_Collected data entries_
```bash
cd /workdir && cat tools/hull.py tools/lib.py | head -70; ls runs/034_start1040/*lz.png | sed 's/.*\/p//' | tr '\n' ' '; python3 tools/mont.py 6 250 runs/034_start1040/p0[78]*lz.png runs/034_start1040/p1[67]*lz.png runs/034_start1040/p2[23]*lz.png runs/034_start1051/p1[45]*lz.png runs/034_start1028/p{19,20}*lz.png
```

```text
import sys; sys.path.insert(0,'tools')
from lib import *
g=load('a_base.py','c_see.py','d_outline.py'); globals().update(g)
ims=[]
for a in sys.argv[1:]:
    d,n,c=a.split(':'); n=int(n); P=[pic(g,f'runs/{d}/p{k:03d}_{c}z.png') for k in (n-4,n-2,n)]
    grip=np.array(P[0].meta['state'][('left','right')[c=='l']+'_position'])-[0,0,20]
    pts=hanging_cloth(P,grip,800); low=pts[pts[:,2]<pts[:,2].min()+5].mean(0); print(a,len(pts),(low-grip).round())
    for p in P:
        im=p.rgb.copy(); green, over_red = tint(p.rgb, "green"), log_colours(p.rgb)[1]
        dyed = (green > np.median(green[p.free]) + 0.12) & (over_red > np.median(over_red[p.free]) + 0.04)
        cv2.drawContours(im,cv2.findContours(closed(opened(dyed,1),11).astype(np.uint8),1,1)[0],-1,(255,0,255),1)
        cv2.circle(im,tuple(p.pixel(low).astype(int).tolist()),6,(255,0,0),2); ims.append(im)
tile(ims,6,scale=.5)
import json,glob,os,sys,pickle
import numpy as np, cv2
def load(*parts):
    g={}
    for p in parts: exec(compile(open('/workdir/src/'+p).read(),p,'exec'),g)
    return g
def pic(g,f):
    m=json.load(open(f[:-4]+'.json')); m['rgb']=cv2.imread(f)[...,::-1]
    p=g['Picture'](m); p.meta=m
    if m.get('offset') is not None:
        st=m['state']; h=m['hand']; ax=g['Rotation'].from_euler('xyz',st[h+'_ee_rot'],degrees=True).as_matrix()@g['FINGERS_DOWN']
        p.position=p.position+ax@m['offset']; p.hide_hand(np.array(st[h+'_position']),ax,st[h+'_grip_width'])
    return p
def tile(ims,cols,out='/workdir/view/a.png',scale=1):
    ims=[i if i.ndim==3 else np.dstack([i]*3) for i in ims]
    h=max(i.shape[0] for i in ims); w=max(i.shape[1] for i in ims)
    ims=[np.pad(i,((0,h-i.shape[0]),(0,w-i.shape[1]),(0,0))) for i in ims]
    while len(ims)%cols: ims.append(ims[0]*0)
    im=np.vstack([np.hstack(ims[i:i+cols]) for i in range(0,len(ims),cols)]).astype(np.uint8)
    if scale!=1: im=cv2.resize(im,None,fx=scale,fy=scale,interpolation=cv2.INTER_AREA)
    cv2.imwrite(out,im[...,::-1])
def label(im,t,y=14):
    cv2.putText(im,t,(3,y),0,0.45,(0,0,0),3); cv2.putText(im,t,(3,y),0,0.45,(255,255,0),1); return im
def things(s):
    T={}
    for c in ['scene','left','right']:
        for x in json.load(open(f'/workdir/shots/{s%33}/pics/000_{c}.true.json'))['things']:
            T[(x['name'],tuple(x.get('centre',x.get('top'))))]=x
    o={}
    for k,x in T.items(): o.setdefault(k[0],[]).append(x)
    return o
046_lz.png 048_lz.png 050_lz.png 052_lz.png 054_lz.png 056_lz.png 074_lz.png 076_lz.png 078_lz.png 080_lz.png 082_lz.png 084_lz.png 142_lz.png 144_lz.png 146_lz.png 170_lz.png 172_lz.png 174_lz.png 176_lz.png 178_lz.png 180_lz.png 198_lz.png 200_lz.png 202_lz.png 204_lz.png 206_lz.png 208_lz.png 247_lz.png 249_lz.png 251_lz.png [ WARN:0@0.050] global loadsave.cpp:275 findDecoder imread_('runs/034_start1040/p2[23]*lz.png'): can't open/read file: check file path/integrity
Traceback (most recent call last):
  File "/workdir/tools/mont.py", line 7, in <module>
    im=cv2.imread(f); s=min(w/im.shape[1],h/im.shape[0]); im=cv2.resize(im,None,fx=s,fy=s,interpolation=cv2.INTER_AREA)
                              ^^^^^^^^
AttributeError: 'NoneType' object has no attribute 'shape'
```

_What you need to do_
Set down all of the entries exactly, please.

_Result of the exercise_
```bash
cd /workdir && cat tools/hull.py tools/lib.py | head -70; ls runs/034_start1040/*lz.png | sed 's/.*\/p//' | tr '\n' ' '; python3 tools/mont.py 6 250 runs/034_start1040/p0[78]*lz.png runs/034_start1040/p1[67]*lz.png runs/034_start1040/p2[23]*lz.png runs/034_start1051/p1[45]*lz.png runs/034_start1028/p{19,20}*lz.png
```

```text
import sys; sys.path.insert(0,'tools')
from lib import *
g=load('a_base.py','c_see.py','d_outline.py'); globals().update(g)
ims=[]
for a in sys.argv[1:]:
    d,n,c=a.split(':'); n=int(n); P=[pic(g,f'runs/{d}/p{k:03d}_{c}z.png') for k in (n-4,n-2,n)]
    grip=np.array(P[0].meta['state'][('left','right')[c=='l']+'_position'])-[0,0,20]
    pts=hanging_cloth(P,grip,800); low=pts[pts[:,2]<pts[:,2].min()+5].mean(0); print(a,len(pts),(low-grip).round())
    for p in P:
        im=p.rgb.copy(); green, over_red = tint(p.rgb, "green"), log_colours(p.rgb)[1]
        dyed = (green > np.median(green[p.free]) + 0.12) & (over_red > np.median(over_red[p.free]) + 0.04)
        cv2.drawContours(im,cv2.findContours(closed(opened(dyed,1),11).astype(np.uint8),1,1)[0],-1,(255,0,255),1)
        cv2.circle(im,tuple(p.pixel(low).astype(int).tolist()),6,(255,0,0),2); ims.append(im)
tile(ims,6,scale=.5)
import json,glob,os,sys,pickle
import numpy as np, cv2
def load(*parts):
    g={}
    for p in parts: exec(compile(open('/workdir/src/'+p).read(),p,'exec'),g)
    return g
def pic(g,f):
    m=json.load(open(f[:-4]+'.json')); m['rgb']=cv2.imread(f)[...,::-1]
    p=g['Picture'](m); p.meta=m
    if m.get('offset') is not None:
        st=m['state']; h=m['hand']; ax=g['Rotation'].from_euler('xyz',st[h+'_ee_rot'],degrees=True).as_matrix()@g['FINGERS_DOWN']
        p.position=p.position+ax@m['offset']; p.hide_hand(np.array(st[h+'_position']),ax,st[h+'_grip_width'])
    return p
def tile(ims,cols,out='/workdir/view/a.png',scale=1):
    ims=[i if i.ndim==3 else np.dstack([i]*3) for i in ims]
    h=max(i.shape[0] for i in ims); w=max(i.shape[1] for i in ims)
    ims=[np.pad(i,((0,h-i.shape[0]),(0,w-i.shape[1]),(0,0))) for i in ims]
    while len(ims)%cols: ims.append(ims[0]*0)
    im=np.vstack([np.hstack(ims[i:i+cols]) for i in range(0,len(ims),cols)]).astype(np.uint8)
    if scale!=1: im=cv2.resize(im,None,fx=scale,fy=scale,interpolation=cv2.INTER_AREA)
    cv2.imwrite(out,im[...,::-1])
def label(im,t,y=14):
    cv2.putText(im,t,(3,y),0,0.45,(0,0,0),3); cv2.putText(im,t,(3,y),0,0.45,(255,255,0),1); return im
def things(s):
    T={}
    for c in ['scene','left','right']:
        for x in json.load(open(f'/workdir/shots/{s%33}/pics/000_{c}.true.json'))['things']:
            T[(x['name'],tuple(x.get('centre',x.get('top'))))]=x
    o={}
    for k,x in T.items(): o.setdefault(k[0],[]).append(x)
    return o
046_lz.png 048_lz.png 050_lz.png 052_lz.png 054_lz.png 056_lz.png 074_lz.png 076_lz.png 078_lz.png 080_lz.png 082_lz.png 084_lz.png 142_lz.png 144_lz.png 146_lz.png 170_lz.png 172_lz.png 174_lz.png 176_lz.png 178_lz.png 180_lz.png 198_lz.png 200_lz.png 202_lz.png 204_lz.png 206_lz.png 208_lz.png 247_lz.png 249_lz.png 251_lz.png [ WARN:0@0.050] global loadsave.cpp:275 findDecoder imread_('runs/034_start1040/p2[23]*lz.png'): can't open/read file: check file path/integrity
Traceback (most recent call last):
  File "/workdir/tools/mont.py", line 7, in <module>
    im=cv2.imread(f); s=min(w/im.shape[1],h/im.shape[0]); im=cv2.resize(im,None,fx=s,fy=s,interpolation=cv2.INTER_AREA)
                              ^^^^^^^^
AttributeError: 'NoneType' object has no attribute 'shape'
```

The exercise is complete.